Datadog introduced three new AI agents that perform interactive investigations and asynchronous code fixes for development, security and operations teams.

The launch of the Bits AI SRE, Bits AI Dev Agent and Bits AI Security Analyst agents, alongside the new Proactive App Recommendations and APM Investigator capabilities, marks the continued evolution of Bits AI, Datadog’s generative AI assistant that helps engineers resolve application issues in real time.

Datadog’s new domain-specific AI agents, unveiled at DASH, are each trained to be experts in incident response, product development and security. The agents are built on a flexible system of shared tasks—core capabilities such as querying data, analyzing anomalies or scaling infrastructure that can be reused across agents. The architecture allows Datadog to build and deploy new agents quickly while maintaining a consistent and powerful user experience.

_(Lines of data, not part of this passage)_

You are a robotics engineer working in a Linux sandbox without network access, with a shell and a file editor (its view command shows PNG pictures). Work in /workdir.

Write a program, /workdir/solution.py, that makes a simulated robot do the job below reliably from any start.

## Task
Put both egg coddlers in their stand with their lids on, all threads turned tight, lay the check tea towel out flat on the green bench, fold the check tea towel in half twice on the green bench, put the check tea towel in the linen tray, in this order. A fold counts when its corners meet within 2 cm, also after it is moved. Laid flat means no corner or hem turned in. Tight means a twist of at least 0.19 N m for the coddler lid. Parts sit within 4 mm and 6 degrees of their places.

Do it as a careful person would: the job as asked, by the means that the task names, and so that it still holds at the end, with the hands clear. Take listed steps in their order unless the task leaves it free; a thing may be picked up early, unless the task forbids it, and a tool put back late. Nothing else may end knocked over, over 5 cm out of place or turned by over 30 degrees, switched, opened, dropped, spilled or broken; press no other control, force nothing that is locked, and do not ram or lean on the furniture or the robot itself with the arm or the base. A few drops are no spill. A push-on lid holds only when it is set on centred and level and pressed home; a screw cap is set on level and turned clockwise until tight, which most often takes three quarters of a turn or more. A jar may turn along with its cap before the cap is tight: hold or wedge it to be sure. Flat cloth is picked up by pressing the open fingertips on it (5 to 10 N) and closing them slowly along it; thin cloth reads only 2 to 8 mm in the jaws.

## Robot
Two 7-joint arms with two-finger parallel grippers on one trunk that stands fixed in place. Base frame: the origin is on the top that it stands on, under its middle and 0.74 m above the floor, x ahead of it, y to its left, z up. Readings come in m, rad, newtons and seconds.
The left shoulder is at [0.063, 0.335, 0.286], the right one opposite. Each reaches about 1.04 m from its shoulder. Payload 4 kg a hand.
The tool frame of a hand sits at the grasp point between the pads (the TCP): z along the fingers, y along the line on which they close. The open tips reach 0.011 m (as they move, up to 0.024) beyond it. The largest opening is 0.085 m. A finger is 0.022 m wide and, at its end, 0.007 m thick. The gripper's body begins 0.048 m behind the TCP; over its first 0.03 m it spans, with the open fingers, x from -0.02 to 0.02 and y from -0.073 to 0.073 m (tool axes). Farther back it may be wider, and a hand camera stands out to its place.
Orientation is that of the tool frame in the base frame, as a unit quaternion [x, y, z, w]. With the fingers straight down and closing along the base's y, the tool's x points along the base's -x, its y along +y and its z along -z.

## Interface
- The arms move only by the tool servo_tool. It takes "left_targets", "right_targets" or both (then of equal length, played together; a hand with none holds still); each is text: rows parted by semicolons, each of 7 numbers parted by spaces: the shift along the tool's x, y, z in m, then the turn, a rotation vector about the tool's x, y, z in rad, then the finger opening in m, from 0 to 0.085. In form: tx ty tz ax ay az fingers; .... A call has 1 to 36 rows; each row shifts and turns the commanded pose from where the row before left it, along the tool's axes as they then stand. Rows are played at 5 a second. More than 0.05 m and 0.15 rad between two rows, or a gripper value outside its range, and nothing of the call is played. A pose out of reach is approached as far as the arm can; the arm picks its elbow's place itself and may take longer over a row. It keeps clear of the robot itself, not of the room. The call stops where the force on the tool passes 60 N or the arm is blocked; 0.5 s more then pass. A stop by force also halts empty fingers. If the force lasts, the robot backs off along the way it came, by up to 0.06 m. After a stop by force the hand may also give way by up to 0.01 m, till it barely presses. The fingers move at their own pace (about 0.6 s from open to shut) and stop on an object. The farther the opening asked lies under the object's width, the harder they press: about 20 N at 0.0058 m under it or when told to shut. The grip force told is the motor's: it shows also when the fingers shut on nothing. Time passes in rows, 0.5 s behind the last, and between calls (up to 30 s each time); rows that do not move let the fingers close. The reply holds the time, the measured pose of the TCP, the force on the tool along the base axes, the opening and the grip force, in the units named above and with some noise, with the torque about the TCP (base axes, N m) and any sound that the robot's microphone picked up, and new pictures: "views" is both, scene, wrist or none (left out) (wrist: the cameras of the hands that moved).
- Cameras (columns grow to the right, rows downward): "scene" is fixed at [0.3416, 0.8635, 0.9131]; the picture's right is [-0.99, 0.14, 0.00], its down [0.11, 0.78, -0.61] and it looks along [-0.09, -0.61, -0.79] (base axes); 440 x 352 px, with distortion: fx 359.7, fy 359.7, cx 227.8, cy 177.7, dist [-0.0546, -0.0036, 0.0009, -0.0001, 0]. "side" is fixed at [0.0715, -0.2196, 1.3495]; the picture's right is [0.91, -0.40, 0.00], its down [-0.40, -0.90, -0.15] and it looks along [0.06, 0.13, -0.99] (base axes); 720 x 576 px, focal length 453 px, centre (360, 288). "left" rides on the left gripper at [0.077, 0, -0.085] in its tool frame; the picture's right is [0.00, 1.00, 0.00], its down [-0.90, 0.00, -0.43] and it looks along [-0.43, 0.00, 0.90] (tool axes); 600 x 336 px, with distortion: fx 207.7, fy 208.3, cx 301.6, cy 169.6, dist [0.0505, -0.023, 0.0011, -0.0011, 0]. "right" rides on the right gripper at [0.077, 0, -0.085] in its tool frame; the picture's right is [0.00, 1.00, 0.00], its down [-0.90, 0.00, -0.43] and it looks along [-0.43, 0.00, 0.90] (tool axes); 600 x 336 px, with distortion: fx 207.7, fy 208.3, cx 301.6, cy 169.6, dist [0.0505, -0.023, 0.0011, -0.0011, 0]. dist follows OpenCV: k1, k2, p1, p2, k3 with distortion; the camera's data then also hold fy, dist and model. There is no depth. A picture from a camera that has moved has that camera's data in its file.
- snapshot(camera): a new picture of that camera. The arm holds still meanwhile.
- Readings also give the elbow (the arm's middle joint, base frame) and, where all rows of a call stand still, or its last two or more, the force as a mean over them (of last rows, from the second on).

This is combined with expansive, high-quality observability data, enabling Datadog’s AI capabilities to operate with context and precision, and deliver insights and actions to eliminate risk.

“Datadog is uniquely positioned to deliver value with AI as a platform that has a wealth of clean, rich data—we process trillions of data points and are embedded in our customers’ critical engineering, developer and security workflows,” said Yanbing Li, Chief Product Officer at Datadog. “With these advancements in AI reasoning and multi-modality, we’ve gone beyond helping organizations understand their availability, security, performance and reliability. We now enable human-in-the-middle workflows by guiding customers on what to look for and where to start looking, and augment their ability to take action.”

The new AI agents announced at DASH are:

  • Bits AI SRE, a 24x7 on-call responder that is now in Limited Availability. For all alerts, Bits AI SRE performs early triage using telemetry and service context to surface initial investigation findings all before responders log in. It assigns appropriate owners, aligns all parties with real-time incident summaries and status updates, and proactively suggests next steps. It also generates a first draft of the incident post-mortem to save responders time.
  • Bits AI Dev Agent, now in Preview, which detects issues, generates code fixes, and opens pull requests tailored to organizations’ technology stack to allow users to quickly review and merge changes directly within their SCM. As a result, engineers don’t just have software that surfaces errors—they have an AI teammate that helps fix the issue and improve productivity for human resources.
  • Bits AI Security Analyst, which autonomously triages Cloud SIEM (security information and event management) signals, conducts in-depth investigations of potential threats and delivers reasoned resolution recommendations without human prompting. Bits AI Security Analyst, now in Preview, automates investigations and reduces response times, fundamentally transforming how organizations process security signals.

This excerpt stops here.